組織編成の検証にもSFAを活用 データドリブンな意思決定を実現
──Salesforceの活用も含めて、具体的な取り組みの内容を教えていただけますか。
もともと社内にはデータ活用推進係というチームがあり、IT面からSalesforceを担当していました。データ活用推進係がシステム面での設定や管理を行い、識学推進課が実際の運用や分析を担当するという役割分担です。このように技術面と運用面の両方からアプローチすることで、より効果的な活用が可能になりました。
商談のフェーズ設計には『無敗営業 「3つの質問」と「4つの力」』(高橋浩一著、日経BP)を参考にしました。フェーズごとに必要な情報を明確にし、たとえば、「提案獲得」のフェーズに移行するためには提案日が確定していないと進めないなど、プロセスを厳格に管理しています。
また、大きな変更点として、インサイドセールスのナーチャリングチームを営業本部の中に移管しました。そのうえで、電話をかける担当者と初回商談を行う担当者を統一したのです。従来はアポイントを取得したらすぐに営業に引き継いでいましたが、最初に架電した人が自ら初回商談まで実施し、そのうえで具体的な提案に関心がある場合、営業に引き継ぐというフローへ変更しました。

初回商談をインサイドセールスが担当することで、電話をかける担当者が識学の理論や商品知識を身につける必要が生じます。Salesforceの中にイネーブルメントプログラムを構築し、メンバーの育成にも活用しています。新しく発掘型のインサイドセールスチームを立ち上げるにあたって、必要なスキルや知識を身につけるためのコンテンツや目標をSalesforce内で一元管理し、本人が「いつまでにどんなスキルを習得する必要があるか」を一目で理解できるようにしました。

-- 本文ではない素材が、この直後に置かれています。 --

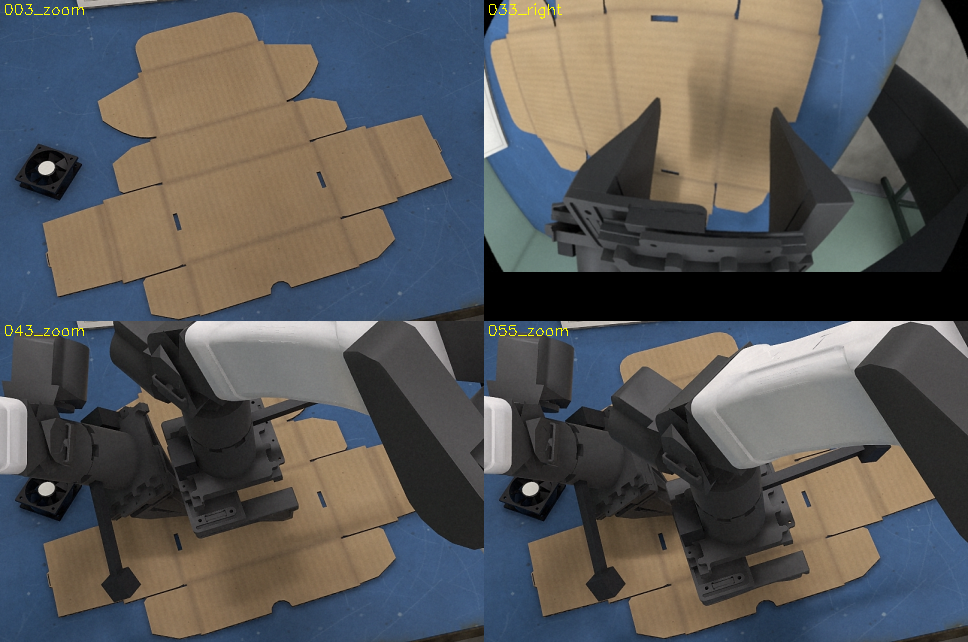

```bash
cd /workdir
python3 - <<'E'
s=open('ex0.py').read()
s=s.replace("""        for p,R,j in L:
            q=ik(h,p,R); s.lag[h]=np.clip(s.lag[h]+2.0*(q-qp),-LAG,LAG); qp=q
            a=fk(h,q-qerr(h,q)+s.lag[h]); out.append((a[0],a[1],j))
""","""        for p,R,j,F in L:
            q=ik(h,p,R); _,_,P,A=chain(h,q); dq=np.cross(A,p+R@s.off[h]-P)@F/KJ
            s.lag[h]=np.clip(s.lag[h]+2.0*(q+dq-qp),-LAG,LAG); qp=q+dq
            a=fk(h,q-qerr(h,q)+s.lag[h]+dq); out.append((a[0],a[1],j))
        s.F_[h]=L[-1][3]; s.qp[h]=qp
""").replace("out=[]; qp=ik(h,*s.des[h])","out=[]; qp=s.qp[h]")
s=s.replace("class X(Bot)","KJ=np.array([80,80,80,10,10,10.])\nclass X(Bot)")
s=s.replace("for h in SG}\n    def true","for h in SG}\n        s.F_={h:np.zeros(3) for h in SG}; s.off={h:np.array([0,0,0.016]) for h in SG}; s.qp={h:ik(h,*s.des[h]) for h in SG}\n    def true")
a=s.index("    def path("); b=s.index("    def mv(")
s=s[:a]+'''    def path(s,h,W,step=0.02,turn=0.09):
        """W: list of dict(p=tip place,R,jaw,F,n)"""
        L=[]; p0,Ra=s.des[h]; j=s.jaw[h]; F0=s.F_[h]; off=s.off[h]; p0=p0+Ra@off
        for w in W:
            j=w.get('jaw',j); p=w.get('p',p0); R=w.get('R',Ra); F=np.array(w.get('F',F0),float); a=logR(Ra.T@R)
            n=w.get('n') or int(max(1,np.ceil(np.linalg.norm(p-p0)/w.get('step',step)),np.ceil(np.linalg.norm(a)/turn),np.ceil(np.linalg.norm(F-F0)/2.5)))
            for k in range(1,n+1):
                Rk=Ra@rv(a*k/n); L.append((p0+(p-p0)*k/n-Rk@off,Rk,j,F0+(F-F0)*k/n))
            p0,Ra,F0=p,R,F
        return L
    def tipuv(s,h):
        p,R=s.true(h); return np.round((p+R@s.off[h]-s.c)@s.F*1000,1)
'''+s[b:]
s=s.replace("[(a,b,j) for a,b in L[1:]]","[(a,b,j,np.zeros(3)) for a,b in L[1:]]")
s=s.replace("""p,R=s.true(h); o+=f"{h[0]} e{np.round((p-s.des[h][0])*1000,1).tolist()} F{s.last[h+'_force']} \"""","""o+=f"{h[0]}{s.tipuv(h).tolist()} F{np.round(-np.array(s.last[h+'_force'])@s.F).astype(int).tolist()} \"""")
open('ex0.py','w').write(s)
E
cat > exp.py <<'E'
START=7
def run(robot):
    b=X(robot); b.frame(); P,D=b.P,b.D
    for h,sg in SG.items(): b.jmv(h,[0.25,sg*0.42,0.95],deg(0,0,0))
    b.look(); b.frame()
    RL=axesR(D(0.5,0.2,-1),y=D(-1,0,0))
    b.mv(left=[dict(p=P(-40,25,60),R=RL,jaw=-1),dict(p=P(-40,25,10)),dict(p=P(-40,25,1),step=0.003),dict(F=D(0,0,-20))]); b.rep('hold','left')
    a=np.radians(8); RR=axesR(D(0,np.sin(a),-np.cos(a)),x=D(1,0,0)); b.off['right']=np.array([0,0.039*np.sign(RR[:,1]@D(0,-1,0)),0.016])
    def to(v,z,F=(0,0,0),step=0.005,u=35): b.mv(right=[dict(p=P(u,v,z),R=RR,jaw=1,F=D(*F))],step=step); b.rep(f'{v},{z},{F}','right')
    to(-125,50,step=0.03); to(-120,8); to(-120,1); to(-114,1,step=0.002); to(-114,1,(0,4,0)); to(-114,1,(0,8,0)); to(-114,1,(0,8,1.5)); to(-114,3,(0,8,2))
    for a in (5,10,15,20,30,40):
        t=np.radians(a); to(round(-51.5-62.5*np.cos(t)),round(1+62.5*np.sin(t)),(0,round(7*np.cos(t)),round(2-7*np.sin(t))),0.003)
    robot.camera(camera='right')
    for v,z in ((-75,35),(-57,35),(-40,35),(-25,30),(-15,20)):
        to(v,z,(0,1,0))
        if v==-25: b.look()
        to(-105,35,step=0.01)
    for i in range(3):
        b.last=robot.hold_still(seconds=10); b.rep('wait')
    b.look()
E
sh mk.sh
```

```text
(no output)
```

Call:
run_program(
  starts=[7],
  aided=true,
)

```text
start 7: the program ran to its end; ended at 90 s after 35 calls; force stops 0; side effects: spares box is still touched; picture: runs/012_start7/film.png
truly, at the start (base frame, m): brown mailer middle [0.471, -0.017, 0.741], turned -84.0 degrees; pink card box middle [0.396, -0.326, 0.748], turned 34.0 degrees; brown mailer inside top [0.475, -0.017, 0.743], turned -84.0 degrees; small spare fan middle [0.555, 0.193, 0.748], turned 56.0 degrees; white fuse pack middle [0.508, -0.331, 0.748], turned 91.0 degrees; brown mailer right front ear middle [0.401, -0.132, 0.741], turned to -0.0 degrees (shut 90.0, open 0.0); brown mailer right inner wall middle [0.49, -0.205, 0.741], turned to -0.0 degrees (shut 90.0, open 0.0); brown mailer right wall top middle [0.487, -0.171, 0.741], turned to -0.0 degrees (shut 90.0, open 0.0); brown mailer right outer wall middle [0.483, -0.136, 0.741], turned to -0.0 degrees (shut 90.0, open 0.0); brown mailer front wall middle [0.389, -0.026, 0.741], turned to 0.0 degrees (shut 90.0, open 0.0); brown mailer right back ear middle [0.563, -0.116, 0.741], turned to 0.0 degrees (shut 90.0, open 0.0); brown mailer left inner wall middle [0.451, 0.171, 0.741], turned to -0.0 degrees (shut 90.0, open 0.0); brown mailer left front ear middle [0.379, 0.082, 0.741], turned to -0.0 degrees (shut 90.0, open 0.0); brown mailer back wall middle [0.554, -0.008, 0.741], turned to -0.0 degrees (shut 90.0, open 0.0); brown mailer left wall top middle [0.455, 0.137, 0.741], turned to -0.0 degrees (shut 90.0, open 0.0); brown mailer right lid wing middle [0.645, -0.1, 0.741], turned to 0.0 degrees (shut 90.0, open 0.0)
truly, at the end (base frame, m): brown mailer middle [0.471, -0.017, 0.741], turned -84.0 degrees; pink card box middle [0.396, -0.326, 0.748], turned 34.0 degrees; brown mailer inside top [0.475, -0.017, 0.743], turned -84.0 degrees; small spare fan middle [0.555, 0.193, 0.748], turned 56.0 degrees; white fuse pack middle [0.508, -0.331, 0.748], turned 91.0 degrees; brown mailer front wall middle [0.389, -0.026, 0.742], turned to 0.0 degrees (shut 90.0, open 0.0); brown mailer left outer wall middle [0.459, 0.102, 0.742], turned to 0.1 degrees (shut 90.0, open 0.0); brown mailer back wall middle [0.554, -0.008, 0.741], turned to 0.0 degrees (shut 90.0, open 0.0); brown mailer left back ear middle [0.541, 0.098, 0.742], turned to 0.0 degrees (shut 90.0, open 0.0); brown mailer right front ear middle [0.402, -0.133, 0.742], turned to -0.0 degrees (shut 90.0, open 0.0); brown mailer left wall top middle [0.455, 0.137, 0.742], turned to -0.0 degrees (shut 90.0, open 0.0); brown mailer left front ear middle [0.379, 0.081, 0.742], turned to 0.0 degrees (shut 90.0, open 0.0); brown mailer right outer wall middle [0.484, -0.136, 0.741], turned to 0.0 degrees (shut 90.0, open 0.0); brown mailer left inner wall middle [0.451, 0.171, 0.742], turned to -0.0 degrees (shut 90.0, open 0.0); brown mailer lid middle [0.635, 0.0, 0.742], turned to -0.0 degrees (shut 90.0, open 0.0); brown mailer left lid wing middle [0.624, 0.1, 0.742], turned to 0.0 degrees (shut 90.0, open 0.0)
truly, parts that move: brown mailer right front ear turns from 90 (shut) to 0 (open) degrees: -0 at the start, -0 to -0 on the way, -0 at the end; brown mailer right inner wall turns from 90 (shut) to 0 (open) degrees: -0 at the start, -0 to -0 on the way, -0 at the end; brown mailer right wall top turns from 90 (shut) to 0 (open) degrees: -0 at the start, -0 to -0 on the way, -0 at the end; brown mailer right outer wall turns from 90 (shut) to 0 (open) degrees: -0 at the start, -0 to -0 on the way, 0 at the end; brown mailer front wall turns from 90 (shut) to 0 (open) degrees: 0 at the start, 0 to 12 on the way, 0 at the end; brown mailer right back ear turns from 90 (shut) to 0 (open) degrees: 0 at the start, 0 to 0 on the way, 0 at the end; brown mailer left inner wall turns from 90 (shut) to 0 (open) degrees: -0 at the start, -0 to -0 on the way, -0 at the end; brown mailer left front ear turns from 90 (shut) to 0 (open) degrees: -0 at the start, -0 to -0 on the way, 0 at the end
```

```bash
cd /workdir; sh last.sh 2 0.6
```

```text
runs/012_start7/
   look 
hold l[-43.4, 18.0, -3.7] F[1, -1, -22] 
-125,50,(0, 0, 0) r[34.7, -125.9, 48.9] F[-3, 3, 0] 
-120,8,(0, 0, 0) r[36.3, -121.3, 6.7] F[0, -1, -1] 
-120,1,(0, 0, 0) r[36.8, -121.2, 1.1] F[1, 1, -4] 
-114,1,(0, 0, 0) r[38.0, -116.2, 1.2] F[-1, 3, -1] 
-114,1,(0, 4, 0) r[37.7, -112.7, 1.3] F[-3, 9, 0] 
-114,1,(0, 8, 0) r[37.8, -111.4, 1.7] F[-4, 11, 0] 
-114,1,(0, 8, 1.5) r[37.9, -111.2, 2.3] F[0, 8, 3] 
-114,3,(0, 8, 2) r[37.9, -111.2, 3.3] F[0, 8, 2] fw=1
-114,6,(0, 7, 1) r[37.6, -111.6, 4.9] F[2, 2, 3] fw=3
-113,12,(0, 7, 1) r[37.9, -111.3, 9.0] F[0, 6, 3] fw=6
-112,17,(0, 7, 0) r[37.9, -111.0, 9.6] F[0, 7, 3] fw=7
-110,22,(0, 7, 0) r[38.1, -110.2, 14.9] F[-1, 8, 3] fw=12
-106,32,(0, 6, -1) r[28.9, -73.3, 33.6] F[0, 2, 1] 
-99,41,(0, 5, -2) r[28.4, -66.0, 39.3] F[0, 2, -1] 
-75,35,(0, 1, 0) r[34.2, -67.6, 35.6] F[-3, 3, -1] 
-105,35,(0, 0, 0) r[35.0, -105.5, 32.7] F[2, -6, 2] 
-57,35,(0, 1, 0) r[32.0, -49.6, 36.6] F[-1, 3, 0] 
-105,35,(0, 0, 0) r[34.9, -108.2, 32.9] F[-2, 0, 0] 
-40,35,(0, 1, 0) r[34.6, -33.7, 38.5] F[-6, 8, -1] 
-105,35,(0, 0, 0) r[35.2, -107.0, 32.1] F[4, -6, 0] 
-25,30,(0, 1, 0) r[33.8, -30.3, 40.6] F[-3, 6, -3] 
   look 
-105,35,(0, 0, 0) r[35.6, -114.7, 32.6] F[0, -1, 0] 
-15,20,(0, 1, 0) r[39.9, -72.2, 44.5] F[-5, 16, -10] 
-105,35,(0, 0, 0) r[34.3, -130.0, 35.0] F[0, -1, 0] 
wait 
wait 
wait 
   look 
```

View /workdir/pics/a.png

──この改革によって、どのような成果が出ているのでしょうか。
数字で明確に表れています。改革前は20%前後だった提案実施率(商談数に対する提案実施の割合)が、2024年10月以降は約30%へと増加しました。ナーチャリングによる掘り起こしの効果も1.5倍になっています。
定量的な成果だけでなく、定性的な面でも変化がありました。Salesforceを通じて細かいKPIを設定し、分析することで、単なる営業プロセスの管理だけでなく、組織編成にも活用できるようになりました。たとえば、営業部とコンサルティング部の統合を検討する際も、Salesforceのデータに基づいて実際の効果を検証しました。また、残業せずに目標を達成するための組織編成や、売上構成比に基づいた人員配置など、データドリブンな意思決定が可能になりました。